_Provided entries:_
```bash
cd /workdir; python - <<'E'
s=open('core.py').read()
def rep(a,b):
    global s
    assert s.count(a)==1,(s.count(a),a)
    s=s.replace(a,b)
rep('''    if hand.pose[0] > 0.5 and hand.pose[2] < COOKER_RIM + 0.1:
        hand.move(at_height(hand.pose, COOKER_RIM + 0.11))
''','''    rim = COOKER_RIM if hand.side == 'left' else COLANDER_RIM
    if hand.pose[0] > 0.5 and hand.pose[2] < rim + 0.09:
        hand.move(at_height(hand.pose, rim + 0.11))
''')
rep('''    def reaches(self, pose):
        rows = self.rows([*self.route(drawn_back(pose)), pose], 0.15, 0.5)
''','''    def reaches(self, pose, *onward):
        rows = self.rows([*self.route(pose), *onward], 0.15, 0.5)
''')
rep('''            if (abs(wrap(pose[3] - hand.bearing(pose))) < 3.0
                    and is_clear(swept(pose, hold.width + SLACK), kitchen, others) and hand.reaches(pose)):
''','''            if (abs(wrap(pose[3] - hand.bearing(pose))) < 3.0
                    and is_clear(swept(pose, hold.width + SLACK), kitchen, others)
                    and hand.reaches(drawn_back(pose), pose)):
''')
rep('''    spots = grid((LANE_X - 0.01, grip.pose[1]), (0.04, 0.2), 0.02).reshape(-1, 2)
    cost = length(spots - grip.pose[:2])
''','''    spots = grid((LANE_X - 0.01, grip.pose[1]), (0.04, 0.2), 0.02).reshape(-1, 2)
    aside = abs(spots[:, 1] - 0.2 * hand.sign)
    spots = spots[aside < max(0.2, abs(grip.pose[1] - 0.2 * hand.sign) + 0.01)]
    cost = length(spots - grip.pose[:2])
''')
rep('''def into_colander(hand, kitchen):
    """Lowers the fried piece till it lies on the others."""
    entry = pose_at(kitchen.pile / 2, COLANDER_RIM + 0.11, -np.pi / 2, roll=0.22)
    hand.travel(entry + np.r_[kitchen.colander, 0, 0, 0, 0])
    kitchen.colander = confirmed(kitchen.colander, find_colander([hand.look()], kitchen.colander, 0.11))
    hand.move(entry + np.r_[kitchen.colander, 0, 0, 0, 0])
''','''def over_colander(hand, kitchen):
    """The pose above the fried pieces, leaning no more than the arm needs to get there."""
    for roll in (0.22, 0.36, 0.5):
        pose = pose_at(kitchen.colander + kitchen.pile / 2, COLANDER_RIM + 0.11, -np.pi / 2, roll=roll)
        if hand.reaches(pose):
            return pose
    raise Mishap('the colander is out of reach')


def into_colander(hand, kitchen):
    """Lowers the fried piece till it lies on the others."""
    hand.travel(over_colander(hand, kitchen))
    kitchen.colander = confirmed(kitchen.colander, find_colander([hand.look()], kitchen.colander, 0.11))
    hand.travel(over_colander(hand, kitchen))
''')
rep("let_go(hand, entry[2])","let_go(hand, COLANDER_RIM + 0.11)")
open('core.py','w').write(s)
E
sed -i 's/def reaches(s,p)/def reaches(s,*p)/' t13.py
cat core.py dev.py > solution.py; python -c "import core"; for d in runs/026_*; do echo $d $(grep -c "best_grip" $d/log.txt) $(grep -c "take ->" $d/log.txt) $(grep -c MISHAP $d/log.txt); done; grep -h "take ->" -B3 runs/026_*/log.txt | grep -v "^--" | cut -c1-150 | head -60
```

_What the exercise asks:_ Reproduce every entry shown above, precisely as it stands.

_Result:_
```bash
cd /workdir; python - <<'E'
s=open('core.py').read()
def rep(a,b):
    global s
    assert s.count(a)==1,(s.count(a),a)
    s=s.replace(a,b)
rep('''    if hand.pose[0] > 0.5 and hand.pose[2] < COOKER_RIM + 0.1:
        hand.move(at_height(hand.pose, COOKER_RIM + 0.11))
''','''    rim = COOKER_RIM if hand.side == 'left' else COLANDER_RIM
    if hand.pose[0] > 0.5 and hand.pose[2] < rim + 0.09:
        hand.move(at_height(hand.pose, rim + 0.11))
''')
rep('''    def reaches(self, pose):
        rows = self.rows([*self.route(drawn_back(pose)), pose], 0.15, 0.5)
''','''    def reaches(self, pose, *onward):
        rows = self.rows([*self.route(pose), *onward], 0.15, 0.5)
''')
rep('''            if (abs(wrap(pose[3] - hand.bearing(pose))) < 3.0
                    and is_clear(swept(pose, hold.width + SLACK), kitchen, others) and hand.reaches(pose)):
''','''            if (abs(wrap(pose[3] - hand.bearing(pose))) < 3.0
                    and is_clear(swept(pose, hold.width + SLACK), kitchen, others)
                    and hand.reaches(drawn_back(pose), pose)):
''')
rep('''    spots = grid((LANE_X - 0.01, grip.pose[1]), (0.04, 0.2), 0.02).reshape(-1, 2)
    cost = length(spots - grip.pose[:2])
''','''    spots = grid((LANE_X - 0.01, grip.pose[1]), (0.04, 0.2), 0.02).reshape(-1, 2)
    aside = abs(spots[:, 1] - 0.2 * hand.sign)
    spots = spots[aside < max(0.2, abs(grip.pose[1] - 0.2 * hand.sign) + 0.01)]
    cost = length(spots - grip.pose[:2])
''')
rep('''def into_colander(hand, kitchen):
    """Lowers the fried piece till it lies on the others."""
    entry = pose_at(kitchen.pile / 2, COLANDER_RIM + 0.11, -np.pi / 2, roll=0.22)
    hand.travel(entry + np.r_[kitchen.colander, 0, 0, 0, 0])
    kitchen.colander = confirmed(kitchen.colander, find_colander([hand.look()], kitchen.colander, 0.11))
    hand.move(entry + np.r_[kitchen.colander, 0, 0, 0, 0])
''','''def over_colander(hand, kitchen):
    """The pose above the fried pieces, leaning no more than the arm needs to get there."""
    for roll in (0.22, 0.36, 0.5):
        pose = pose_at(kitchen.colander + kitchen.pile / 2, COLANDER_RIM + 0.11, -np.pi / 2, roll=roll)
        if hand.reaches(pose):
            return pose
    raise Mishap('the colander is out of reach')


def into_colander(hand, kitchen):
    """Lowers the fried piece till it lies on the others."""
    hand.travel(over_colander(hand, kitchen))
    kitchen.colander = confirmed(kitchen.colander, find_colander([hand.look()], kitchen.colander, 0.11))
    hand.travel(over_colander(hand, kitchen))
''')
rep("let_go(hand, entry[2])","let_go(hand, COLANDER_RIM + 0.11)")
open('core.py','w').write(s)
E
sed -i 's/def reaches(s,p)/def reaches(s,*p)/' t13.py
cat core.py dev.py > solution.py; python -c "import core"; for d in runs/026_*; do echo $d $(grep -c "best_grip" $d/log.txt) $(grep -c "take ->" $d/log.txt) $(grep -c MISHAP $d/log.txt); done; grep -h "take ->" -B3 runs/026_*/log.txt | grep -v "^--" | cut -c1-150 | head -60
```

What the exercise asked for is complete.